May 21, 2003
really, it needs to be spoken quickly, in brit accents, for the effect to be noticable!
Reminds me of the "Swedish Chemist's Shop Joke" from Not the Nine O'Clock News, already advertised by that program as an ancient joke:
Customer (thick Swedish accent): Gud efternuun. I would like to buy some deodorant please.
Chemist (ditto on the accent): Ball, or aerosol?
Customer: Neither. I vont it for my armpits.
My blog is one year old today. Drop by to pat it on the head and say "Whoosabigboythen?"
Ah, yus. How glad I am to not have a pair of aerosoles.
The Ford Focus was worse... MUCH worse.
I am forced to admit that I own a pair of Aerosoles.
They're actually quite good shoes.
See, if you're Canadian, of course you say "arrow-souls" and the issue don't arise.
I don't get it. I thought maybe the phrase "dive into summer" on the web page had unsavory (unsavoury?) connotations in the UK, but that apparently ain't it. I'm mystified, sorry.
I guess I've got a tin ear for British today, too, Christine. Best I can guess is "eros-all" but that doesn't seem sufficiently titilating to be right. I'm sure I'll slap my forehead at some later point.
Meanwhile, I'm reminded of the Brit who was stopped dead by the Edward Gorey Gashleycrumb illo: "F is for Fanny, sucked dry by a leach." I'm guessing Gorey isn't/wasn't a Brit either.
--Ulrika
Gorey was a thorough New Englander. But don't think being British would have stopped him. He didn't shy away from the implicit. In fact, if you want to read a lovely (ahem) story told entirely by implication, check out "The Curious Sofa." If possible, get someone to read it first and then read it out loud to you with (in)appropriate inflections.

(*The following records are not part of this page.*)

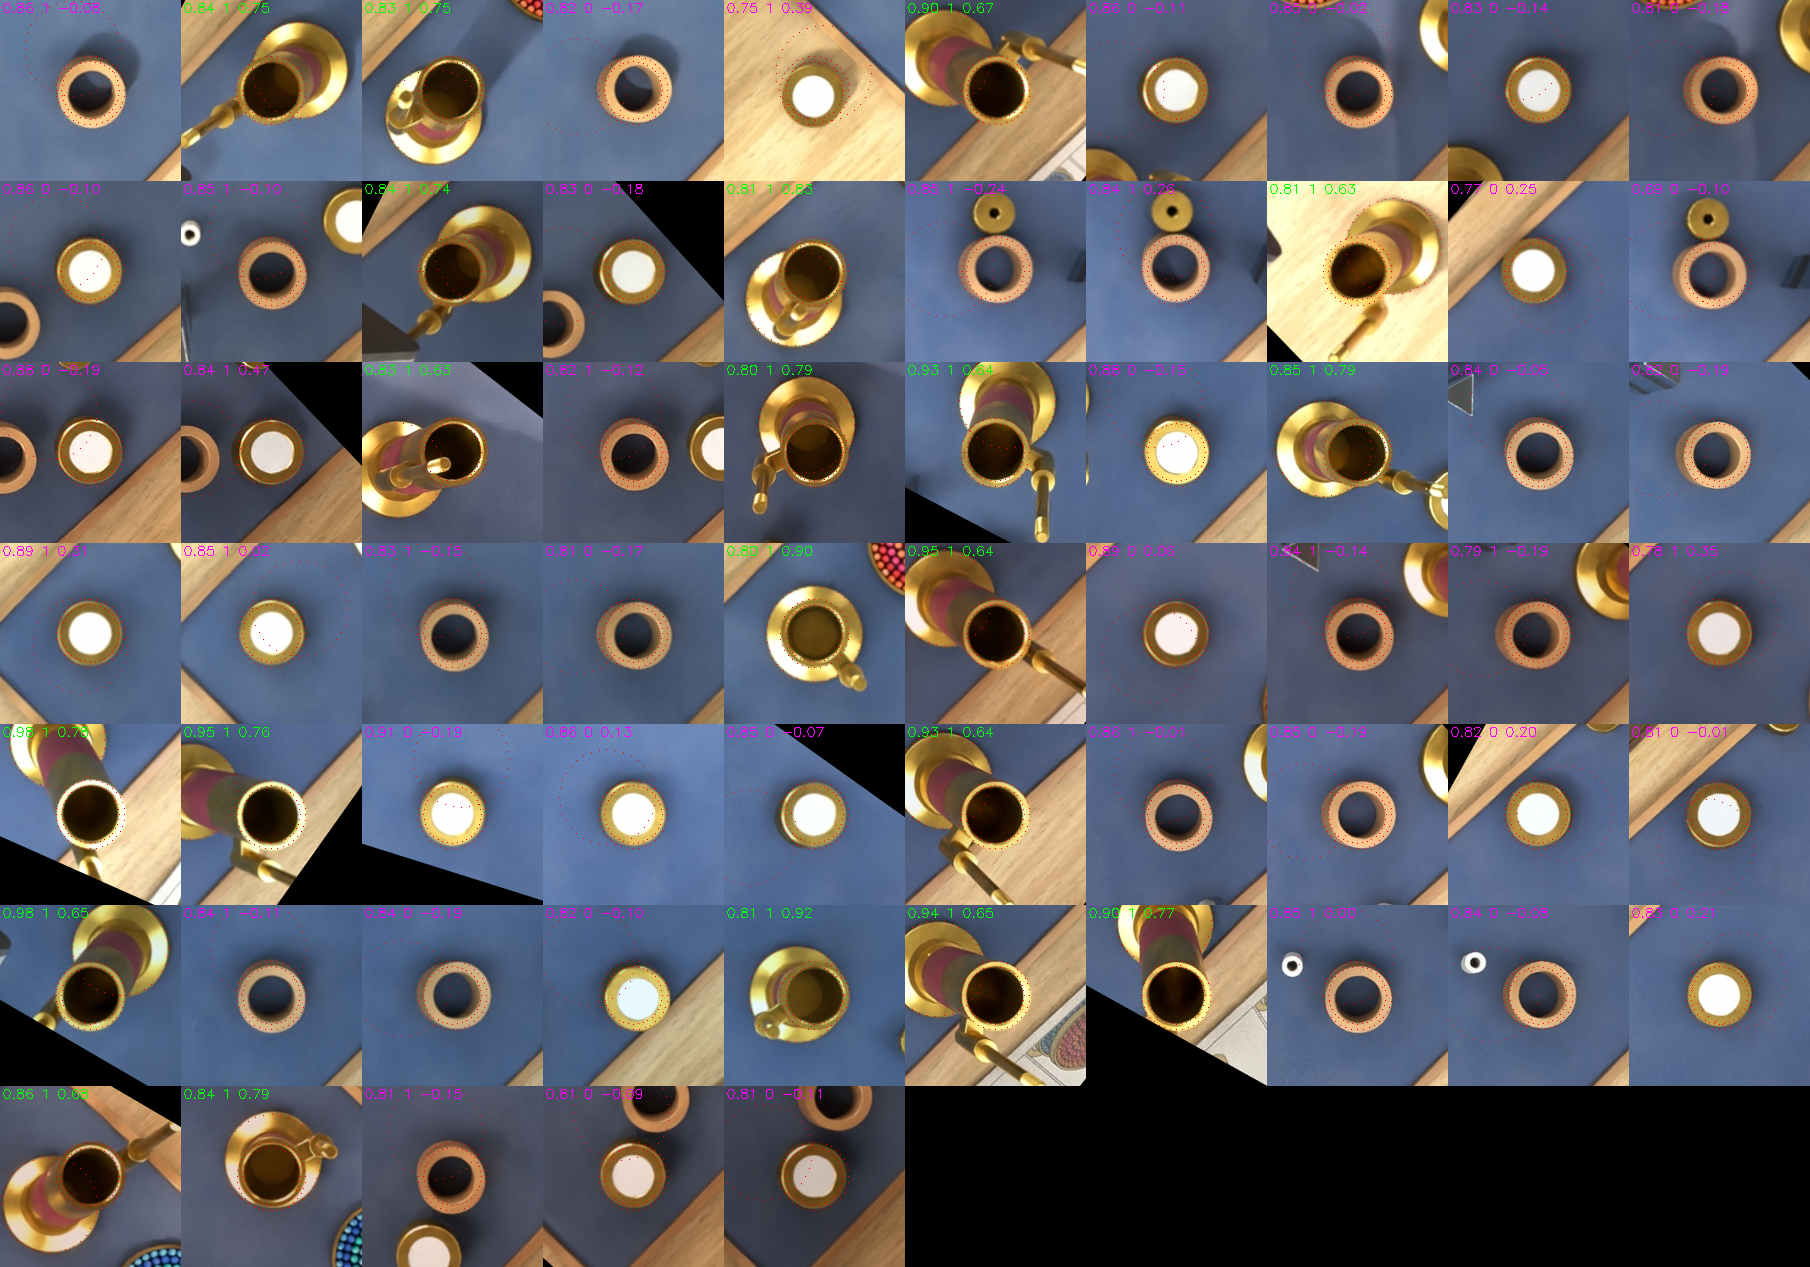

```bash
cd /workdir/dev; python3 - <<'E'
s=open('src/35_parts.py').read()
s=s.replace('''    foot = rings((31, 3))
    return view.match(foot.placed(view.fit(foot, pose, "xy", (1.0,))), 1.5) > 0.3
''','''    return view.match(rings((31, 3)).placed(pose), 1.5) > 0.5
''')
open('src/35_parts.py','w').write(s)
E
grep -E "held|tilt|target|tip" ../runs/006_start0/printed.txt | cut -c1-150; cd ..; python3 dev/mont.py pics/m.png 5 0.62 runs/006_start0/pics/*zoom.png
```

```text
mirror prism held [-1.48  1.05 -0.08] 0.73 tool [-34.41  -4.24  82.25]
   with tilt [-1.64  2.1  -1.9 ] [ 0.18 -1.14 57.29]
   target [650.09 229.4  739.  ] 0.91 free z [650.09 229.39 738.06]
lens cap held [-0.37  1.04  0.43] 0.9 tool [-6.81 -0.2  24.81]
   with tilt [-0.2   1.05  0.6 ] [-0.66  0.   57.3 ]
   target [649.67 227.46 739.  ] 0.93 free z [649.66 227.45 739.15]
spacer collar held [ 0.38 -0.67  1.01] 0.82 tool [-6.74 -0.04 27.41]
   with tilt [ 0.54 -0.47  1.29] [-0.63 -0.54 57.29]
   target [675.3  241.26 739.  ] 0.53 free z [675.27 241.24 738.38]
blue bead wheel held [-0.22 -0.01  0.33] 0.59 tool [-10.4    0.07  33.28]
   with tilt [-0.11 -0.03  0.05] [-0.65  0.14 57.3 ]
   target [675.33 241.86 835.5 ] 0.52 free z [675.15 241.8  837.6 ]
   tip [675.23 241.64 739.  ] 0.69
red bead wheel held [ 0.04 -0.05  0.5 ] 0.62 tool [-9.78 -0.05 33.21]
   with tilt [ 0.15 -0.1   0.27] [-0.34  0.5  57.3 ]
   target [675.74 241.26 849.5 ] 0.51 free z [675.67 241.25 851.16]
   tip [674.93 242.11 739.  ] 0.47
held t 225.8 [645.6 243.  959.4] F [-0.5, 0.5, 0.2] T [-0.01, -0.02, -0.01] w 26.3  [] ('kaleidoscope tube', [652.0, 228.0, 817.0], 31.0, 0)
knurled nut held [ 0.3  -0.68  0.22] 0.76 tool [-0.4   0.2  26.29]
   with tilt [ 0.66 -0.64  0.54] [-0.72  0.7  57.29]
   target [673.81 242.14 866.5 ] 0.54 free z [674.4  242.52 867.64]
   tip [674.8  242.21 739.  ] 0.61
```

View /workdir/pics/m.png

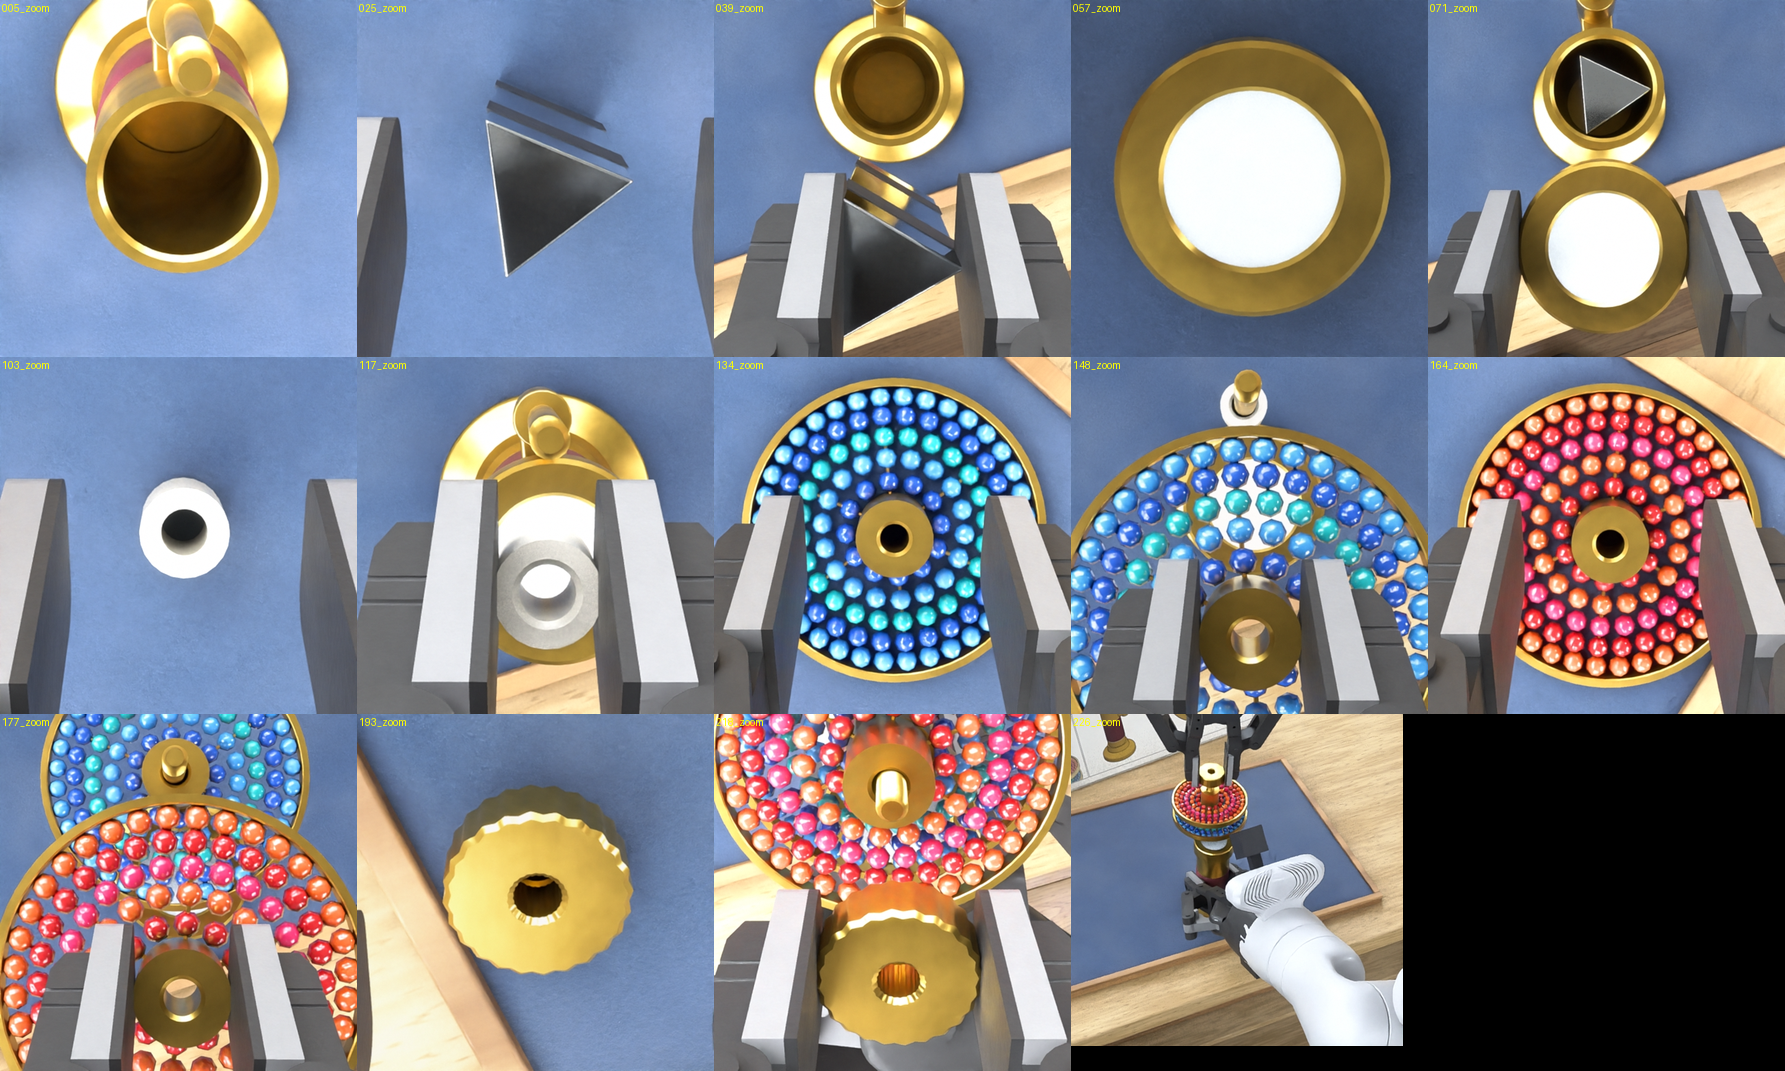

Chris, Ulrika: Try saying the name of the product in a caricatured upper-class British accent, the kind that pronounces "very" as "veddy". Clipping the vowels helps too.
I still don't get it. But I've worn Aerosoles for years - they and Easy Spirit are the best comfortable but classy women's shoes. Well, Naturalizer is good too but tends to be more expensive.
PS "remember info" is now working! Yay!
My reaction was that there's a breed of British candy bar called the "Aero"--they're milk chocolate filled with air bubbles. So the idea of walking around on candy bars was quite silly.
The "arseholes" reading didn't occur to me.
I used to work with an ad agency which had Aerosoles as a client. Besides being happy to note they are finally selling shoes on the Web (instead of since 1995, when I first pitched it), I'd also like to note that the company is based in New Jersey, so the vowels are more elongated than they would be in most of the more common British accent, and so, unhappy accident is avoided.
There is actually a shoe shop on the King's Rd in London called R.Soles (see here, fourth shop in from the right).